Is Elon About To Tap Tesla For Billions in Debt To Bolster Cash—And Help Him Buy Twitter?
Tesla is burning billions as sales are slowing in its most important markets. Elon also owes billions to pay for Twitter & investors are wary of its LBO bonds. Time to sell now BBB-rated Tesla bonds?
Market analysts now expect Tesla TSLA -1.87%↓ may “beat” consensus estimates for Q3 revenue and profit which have been drastically reduced in recent weeks after deliveries trailed expectations—again (see my report Tesla Q3 Deliveries Trail Even Sharply Reduced Market Consensus—And Its Own Best Guess, 10/3/22).
Indeed, substantially lower market estimates as adjusted now track my formerly below-market forecast for revenue at $22 billion (up 61%) and reported EBITDA at $4.4 billion (20% margin, down 330 bps y/y on softer China performance and weaker margins overall).
Never mind that expectations have plunged because Tesla sales have come in dramatically lower for the second straight quarter—as I expected, again (see Soft Tesla Q2 Deliveries Disappoint on 7/2/22 and Tesla Splitsville 8/8/22).
In any case, an earnings beat would help CEO Elon Musk, who needs slumping Tesla stock to pop so he can get a better price when he sells to raise the billions in cash he still needs to fund his embattled buyout of Twitter TWTR 0.10%↑ (see Elon v. Twitter: Elon Caved...For Sure...Maybe, 10/5/2022).
If you remain skeptical Elon Musk will close his buyout of Twitter as agreed, without further nonsense, you’re not alone. I warned last week that Twitter can’t be certain it’s sold until Elon’s “check has cleared.”
Nevertheless, the court has ordered Elon to close the deal by October 28th.
That means he must come up with the total amount due before then, or explain to an already fed-up court judge exactly why he didn’t.
That could prove exponentially more expensive.
Yet Elon still is far short—by billions—of the cash he owes in less than two weeks to close the deal.
The $46 billion financing package Elon promised to deliver comprises the $44 billion price for Twitter plus fees and expenses to execute the deal Twitter: Take the Money And Run, 4/26/22).

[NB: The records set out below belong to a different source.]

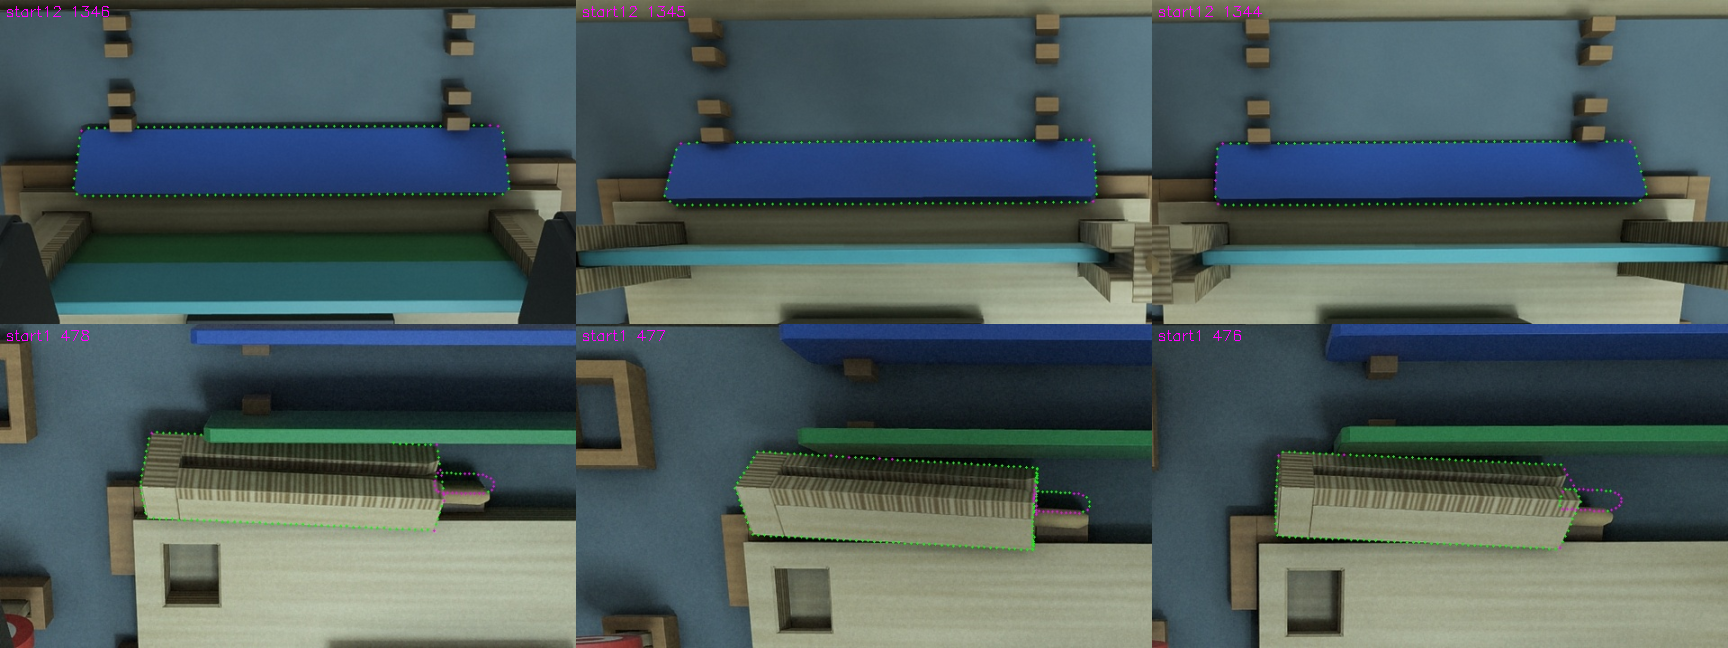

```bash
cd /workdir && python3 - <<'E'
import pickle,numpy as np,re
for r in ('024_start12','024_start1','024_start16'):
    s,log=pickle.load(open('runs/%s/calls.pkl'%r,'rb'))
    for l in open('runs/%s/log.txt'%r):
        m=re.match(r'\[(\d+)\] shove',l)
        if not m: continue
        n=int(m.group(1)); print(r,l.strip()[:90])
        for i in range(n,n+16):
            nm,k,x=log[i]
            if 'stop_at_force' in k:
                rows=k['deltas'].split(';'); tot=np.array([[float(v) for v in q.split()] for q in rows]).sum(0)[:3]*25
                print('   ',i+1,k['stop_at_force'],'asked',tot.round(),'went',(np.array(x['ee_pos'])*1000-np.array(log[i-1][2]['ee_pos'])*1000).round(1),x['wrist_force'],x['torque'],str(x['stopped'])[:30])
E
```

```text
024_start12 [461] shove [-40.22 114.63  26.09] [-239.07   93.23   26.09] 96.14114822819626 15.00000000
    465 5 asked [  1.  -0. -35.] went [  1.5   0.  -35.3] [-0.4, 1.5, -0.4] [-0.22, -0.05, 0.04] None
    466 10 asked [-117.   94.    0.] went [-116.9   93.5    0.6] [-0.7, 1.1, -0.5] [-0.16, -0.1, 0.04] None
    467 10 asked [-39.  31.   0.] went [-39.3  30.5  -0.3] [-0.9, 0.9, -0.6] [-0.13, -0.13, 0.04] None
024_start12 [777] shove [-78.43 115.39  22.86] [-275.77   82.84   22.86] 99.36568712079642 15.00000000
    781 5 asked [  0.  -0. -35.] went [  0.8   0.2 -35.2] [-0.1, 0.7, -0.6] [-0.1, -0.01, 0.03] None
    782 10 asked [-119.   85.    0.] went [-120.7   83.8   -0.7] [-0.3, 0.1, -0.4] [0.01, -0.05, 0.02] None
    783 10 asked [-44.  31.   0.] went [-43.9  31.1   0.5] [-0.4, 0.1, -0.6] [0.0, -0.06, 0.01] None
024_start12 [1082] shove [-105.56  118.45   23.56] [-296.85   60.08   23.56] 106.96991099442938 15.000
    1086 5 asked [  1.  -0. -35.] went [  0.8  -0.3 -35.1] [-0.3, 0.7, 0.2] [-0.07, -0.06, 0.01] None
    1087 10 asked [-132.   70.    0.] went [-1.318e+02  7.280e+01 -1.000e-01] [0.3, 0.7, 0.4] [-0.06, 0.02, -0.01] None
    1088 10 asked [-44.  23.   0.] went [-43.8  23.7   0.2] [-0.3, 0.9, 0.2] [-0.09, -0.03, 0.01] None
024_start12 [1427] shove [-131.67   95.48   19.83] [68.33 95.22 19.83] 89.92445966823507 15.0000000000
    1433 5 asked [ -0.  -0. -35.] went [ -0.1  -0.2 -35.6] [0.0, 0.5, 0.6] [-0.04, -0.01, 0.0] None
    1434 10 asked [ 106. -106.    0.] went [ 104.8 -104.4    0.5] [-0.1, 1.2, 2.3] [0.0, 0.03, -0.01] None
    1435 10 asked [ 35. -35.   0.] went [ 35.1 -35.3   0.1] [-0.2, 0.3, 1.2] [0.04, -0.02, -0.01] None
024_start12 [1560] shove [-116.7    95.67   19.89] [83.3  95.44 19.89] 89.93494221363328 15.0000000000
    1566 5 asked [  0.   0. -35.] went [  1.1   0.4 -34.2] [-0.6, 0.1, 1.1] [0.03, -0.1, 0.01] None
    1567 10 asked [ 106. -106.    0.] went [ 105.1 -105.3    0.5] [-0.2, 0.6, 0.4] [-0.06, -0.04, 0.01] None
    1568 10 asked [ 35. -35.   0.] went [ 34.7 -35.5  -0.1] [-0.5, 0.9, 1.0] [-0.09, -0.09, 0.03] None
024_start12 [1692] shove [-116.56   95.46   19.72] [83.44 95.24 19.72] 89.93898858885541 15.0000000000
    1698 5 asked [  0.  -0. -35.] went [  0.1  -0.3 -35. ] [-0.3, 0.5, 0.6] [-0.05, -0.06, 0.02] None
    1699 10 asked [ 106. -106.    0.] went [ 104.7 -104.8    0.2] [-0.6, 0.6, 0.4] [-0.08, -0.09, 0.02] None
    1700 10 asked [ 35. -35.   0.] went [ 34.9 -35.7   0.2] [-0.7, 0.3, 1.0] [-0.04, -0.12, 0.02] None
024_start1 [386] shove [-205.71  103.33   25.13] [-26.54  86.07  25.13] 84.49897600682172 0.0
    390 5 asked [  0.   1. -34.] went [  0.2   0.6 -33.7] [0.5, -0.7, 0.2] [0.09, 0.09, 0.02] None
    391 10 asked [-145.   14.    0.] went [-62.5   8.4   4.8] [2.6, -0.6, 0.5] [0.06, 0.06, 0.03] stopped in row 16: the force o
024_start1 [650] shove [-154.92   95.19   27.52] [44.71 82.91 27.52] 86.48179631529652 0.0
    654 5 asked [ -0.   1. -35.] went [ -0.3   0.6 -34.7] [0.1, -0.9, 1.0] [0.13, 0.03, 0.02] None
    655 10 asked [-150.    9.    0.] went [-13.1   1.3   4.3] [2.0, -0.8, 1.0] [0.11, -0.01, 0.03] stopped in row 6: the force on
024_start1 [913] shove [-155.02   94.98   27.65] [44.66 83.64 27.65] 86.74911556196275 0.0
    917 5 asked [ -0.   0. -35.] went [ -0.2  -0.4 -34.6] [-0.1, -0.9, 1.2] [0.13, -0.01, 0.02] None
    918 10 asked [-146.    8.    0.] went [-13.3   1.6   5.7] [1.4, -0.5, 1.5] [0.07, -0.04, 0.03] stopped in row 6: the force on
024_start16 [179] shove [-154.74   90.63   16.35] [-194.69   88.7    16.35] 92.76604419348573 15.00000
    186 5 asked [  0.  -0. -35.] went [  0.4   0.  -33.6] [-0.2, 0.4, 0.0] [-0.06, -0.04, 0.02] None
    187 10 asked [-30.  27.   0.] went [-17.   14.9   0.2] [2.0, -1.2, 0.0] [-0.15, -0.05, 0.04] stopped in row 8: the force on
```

However, pressure to produce that funding has skyrocketed since April, when deal terms were struck, as market conditions have deteriorated, and alternative sources have dwindled:
Elon’s bankers already expect to incur $500 million or more in losses on the $13 billion debt component, which was priced before interest rates spiked and buyers got spooked. The offering comprises term loans priced with now sharply higher floating rates, plus $6 billion in triple-C rated high yield bonds that were capped at 11.75% when rates were 9.9% versus 17%, and climbing, today (see Twitter: Take the Money And Run, 4/26/22).
@VickiBryanBondA, 10/5/22
It’s unclear how much still remains committed with the $7.1 billion Friends-Of-Elon bucket raised back in May (see Elon Gets a Boost From Friends For His Twitter Buyout—And Takes *Some* Of The Heat Off Himself, 5/5/22).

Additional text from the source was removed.